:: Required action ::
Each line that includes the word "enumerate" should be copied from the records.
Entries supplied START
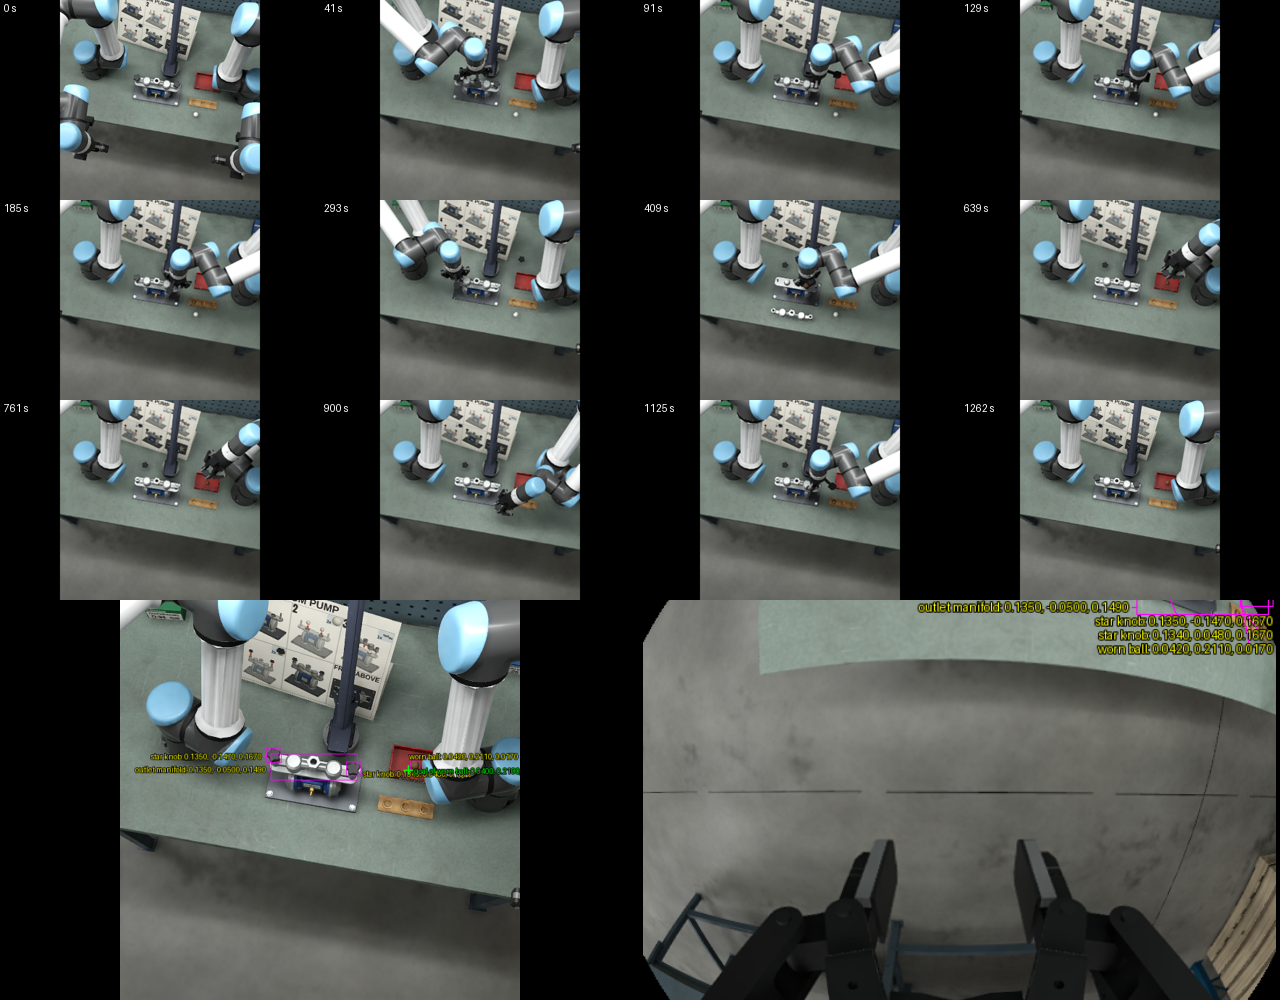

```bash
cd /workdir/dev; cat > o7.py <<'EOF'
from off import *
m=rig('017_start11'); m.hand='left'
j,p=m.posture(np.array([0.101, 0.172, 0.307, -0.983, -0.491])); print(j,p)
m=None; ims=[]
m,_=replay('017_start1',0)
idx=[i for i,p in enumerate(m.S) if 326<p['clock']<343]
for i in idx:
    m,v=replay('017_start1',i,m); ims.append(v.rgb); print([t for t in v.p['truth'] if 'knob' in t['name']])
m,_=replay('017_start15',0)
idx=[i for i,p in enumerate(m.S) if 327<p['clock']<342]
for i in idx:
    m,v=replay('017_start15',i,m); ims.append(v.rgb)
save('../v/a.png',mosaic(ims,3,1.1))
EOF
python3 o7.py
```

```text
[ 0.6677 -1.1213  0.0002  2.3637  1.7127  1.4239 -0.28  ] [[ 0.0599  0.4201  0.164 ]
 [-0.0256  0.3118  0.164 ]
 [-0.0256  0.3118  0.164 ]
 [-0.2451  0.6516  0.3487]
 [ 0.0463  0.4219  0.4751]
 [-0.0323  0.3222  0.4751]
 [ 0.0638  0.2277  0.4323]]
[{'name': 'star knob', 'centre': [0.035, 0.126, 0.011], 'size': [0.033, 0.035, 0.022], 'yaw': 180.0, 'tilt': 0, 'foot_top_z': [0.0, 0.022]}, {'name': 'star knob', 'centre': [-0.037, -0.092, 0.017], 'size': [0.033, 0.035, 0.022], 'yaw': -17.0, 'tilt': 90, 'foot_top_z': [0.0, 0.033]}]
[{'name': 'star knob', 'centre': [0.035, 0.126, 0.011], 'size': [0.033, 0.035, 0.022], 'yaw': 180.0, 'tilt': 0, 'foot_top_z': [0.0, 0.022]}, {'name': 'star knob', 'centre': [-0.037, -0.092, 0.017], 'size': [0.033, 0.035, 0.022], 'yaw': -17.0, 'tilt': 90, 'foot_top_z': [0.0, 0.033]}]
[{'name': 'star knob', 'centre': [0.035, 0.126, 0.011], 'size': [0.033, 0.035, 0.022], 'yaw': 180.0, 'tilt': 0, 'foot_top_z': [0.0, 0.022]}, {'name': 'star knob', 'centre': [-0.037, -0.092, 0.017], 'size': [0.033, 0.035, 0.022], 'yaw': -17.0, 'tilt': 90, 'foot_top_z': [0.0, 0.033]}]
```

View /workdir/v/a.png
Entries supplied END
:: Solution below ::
idx=[i for i,p in enumerate(m.S) if 326<p['clock']<343]
idx=[i for i,p in enumerate(m.S) if 327<p['clock']<342]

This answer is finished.